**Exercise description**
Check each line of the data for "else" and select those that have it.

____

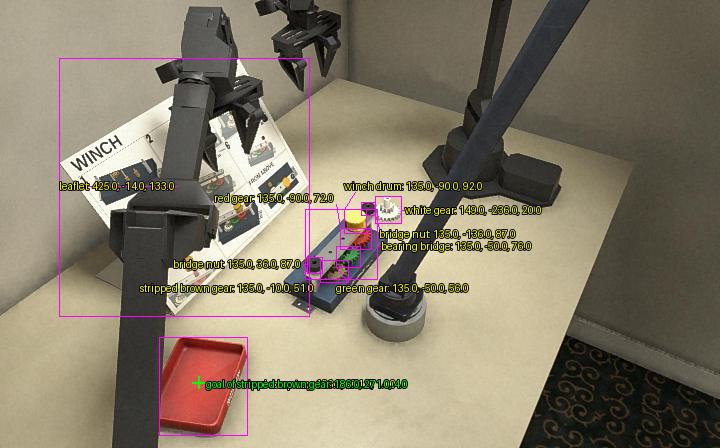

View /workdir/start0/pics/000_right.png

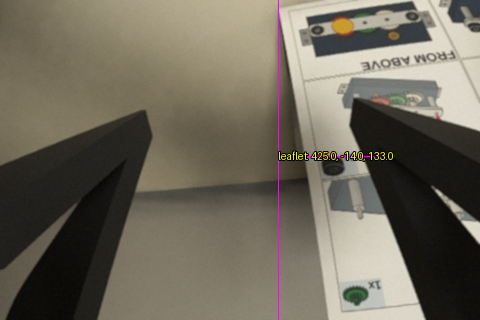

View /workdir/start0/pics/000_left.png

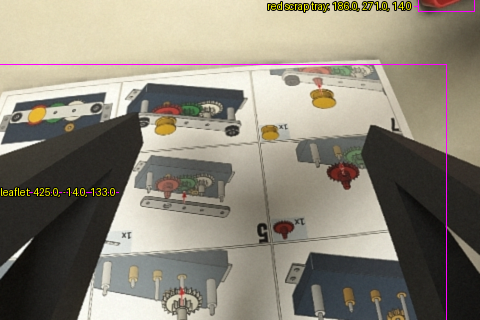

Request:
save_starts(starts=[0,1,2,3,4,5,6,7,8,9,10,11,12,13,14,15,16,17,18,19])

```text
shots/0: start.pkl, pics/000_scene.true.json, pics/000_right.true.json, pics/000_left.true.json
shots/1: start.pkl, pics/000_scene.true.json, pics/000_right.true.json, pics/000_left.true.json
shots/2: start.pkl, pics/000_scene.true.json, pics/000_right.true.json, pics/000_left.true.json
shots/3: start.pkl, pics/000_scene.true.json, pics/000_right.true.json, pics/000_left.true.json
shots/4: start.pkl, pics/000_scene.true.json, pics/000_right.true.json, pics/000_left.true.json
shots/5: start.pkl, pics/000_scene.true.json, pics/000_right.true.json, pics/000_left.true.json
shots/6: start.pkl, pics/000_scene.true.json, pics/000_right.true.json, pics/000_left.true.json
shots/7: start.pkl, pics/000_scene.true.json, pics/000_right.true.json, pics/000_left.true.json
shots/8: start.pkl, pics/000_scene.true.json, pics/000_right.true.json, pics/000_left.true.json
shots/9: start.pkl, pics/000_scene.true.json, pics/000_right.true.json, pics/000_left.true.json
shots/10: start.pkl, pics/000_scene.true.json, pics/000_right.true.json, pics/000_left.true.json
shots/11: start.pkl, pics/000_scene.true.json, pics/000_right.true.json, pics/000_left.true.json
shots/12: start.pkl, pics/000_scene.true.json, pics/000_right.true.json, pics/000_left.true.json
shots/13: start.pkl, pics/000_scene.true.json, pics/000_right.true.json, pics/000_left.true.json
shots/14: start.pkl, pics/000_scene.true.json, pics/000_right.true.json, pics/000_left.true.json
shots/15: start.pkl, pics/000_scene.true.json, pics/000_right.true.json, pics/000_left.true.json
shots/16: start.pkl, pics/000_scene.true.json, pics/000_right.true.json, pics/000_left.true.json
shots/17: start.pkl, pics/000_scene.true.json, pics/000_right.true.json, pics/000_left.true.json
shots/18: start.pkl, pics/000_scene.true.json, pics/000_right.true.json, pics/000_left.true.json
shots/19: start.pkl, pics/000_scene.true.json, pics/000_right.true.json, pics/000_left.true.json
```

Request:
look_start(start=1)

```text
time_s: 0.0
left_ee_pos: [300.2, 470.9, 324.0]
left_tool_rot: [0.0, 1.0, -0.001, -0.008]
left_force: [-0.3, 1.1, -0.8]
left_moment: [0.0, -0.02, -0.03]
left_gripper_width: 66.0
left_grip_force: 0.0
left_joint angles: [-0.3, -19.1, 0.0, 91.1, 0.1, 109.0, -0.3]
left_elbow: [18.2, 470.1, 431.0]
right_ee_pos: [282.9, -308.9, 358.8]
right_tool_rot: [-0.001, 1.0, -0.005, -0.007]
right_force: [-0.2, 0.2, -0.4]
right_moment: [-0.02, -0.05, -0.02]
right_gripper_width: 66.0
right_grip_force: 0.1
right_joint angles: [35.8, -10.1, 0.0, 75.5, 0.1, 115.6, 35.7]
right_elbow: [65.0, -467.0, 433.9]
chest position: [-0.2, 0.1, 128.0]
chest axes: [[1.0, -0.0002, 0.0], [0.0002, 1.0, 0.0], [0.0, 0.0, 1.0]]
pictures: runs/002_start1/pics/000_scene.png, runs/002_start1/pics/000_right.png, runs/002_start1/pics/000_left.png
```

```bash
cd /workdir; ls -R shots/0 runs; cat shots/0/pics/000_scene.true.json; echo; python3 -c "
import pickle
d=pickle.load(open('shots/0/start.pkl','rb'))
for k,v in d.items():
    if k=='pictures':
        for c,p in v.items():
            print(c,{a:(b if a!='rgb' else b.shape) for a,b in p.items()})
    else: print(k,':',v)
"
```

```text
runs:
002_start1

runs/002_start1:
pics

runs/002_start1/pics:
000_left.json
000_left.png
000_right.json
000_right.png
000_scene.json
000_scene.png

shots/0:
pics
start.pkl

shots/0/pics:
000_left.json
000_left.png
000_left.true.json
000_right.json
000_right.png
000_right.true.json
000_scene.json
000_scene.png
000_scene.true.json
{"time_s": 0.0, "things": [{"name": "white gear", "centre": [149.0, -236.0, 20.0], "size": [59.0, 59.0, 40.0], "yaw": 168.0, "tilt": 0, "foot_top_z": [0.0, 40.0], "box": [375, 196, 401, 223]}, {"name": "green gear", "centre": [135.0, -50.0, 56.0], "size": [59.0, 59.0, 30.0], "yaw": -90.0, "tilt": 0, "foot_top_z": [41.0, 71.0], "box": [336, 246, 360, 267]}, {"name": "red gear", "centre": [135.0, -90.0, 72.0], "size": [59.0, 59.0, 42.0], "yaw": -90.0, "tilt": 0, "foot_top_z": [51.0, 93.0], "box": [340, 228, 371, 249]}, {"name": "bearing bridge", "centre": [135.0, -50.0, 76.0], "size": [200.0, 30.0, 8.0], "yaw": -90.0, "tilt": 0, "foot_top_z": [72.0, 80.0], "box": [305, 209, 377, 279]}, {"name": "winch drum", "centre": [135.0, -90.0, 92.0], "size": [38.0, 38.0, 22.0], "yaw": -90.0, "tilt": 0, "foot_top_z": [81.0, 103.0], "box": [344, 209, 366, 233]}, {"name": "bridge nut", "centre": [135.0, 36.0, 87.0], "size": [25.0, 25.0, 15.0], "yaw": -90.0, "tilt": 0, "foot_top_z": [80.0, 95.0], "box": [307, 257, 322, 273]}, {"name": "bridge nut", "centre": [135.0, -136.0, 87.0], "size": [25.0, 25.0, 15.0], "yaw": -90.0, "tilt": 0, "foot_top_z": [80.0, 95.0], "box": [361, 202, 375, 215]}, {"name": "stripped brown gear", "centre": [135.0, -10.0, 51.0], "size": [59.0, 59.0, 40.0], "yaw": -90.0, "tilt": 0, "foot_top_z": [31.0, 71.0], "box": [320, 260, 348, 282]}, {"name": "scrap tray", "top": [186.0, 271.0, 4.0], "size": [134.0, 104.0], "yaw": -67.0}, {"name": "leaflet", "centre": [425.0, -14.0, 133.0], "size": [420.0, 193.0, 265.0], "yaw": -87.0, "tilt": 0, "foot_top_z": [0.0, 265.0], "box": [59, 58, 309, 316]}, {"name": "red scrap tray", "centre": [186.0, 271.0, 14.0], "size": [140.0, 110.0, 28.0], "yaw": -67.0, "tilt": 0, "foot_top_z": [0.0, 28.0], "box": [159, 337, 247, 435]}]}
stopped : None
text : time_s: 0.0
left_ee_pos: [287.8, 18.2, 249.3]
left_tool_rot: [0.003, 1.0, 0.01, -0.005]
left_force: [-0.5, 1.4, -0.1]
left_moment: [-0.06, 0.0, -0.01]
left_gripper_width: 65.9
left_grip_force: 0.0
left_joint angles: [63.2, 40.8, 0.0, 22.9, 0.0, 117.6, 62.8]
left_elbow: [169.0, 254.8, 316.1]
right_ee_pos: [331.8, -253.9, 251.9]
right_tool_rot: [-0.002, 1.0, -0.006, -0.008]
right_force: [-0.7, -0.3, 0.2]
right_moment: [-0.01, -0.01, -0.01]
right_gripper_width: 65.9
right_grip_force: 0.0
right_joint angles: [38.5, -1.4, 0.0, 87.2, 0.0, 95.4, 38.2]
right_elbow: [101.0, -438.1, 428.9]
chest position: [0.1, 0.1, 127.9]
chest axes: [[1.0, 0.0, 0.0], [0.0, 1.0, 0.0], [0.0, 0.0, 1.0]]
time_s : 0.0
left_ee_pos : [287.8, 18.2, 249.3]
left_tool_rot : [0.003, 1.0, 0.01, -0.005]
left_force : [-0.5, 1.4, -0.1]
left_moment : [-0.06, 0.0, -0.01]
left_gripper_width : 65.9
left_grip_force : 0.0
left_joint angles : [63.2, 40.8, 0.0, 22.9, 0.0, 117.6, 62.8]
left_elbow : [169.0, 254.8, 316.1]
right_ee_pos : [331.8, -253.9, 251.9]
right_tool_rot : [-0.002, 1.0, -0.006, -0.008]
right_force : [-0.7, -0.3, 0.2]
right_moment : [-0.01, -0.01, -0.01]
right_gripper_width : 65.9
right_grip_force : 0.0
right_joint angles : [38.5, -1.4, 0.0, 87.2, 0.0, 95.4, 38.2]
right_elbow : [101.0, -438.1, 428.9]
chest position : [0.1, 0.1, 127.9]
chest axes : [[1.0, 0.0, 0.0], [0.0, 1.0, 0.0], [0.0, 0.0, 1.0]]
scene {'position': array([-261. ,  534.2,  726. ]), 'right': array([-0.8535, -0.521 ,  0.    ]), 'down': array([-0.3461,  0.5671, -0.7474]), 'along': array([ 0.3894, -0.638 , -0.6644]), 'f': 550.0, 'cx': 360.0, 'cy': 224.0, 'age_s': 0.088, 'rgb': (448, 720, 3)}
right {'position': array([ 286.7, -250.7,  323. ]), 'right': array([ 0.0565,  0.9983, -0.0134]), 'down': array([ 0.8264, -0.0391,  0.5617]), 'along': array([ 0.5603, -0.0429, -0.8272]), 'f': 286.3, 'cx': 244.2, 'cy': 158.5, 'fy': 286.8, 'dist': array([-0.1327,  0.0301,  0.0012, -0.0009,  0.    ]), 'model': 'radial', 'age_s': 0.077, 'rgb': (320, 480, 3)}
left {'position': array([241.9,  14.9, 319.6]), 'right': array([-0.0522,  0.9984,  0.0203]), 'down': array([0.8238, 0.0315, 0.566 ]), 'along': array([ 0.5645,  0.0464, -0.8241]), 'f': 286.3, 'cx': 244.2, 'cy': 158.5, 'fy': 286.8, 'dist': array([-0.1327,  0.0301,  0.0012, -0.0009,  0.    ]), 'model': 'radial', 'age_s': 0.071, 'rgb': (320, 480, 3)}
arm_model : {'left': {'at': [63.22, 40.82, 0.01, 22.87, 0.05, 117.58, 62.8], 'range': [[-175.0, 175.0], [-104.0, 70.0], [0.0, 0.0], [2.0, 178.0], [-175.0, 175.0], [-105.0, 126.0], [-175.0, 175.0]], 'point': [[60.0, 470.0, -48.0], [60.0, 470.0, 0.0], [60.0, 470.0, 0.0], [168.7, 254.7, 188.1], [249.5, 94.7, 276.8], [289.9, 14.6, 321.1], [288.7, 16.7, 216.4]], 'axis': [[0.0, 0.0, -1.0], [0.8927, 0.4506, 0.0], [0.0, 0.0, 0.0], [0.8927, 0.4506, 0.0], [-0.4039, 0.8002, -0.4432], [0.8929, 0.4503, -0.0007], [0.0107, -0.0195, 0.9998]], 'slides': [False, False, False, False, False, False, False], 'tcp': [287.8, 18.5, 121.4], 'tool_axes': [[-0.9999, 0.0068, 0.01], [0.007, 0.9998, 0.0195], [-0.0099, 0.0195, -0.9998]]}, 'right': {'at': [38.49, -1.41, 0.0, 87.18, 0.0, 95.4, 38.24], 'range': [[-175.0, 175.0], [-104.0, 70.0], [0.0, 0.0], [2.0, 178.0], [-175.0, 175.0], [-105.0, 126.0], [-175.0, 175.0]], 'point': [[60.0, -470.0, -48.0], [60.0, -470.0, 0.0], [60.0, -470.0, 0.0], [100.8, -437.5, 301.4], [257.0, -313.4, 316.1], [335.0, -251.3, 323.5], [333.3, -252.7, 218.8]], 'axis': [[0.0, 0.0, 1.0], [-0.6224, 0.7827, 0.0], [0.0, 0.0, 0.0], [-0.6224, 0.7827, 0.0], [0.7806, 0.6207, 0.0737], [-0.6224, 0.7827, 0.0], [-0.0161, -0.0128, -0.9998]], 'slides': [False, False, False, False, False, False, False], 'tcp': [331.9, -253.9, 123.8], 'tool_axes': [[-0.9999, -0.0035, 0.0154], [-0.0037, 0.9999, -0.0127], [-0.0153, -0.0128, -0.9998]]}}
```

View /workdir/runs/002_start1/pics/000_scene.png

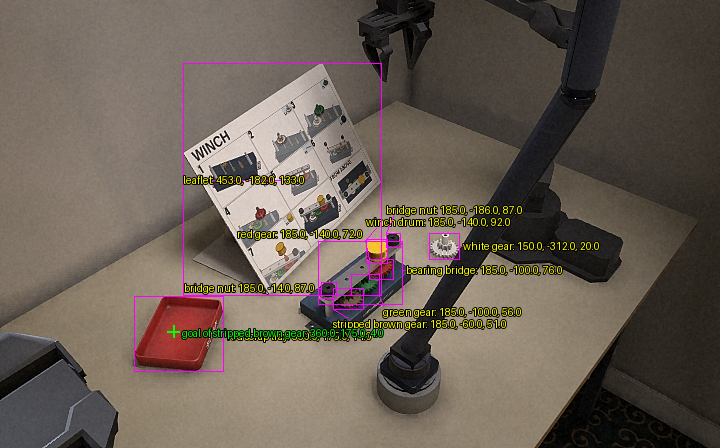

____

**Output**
            print(c,{a:(b if a!='rgb' else b.shape) for a,b in p.items()})
    else: print(k,':',v)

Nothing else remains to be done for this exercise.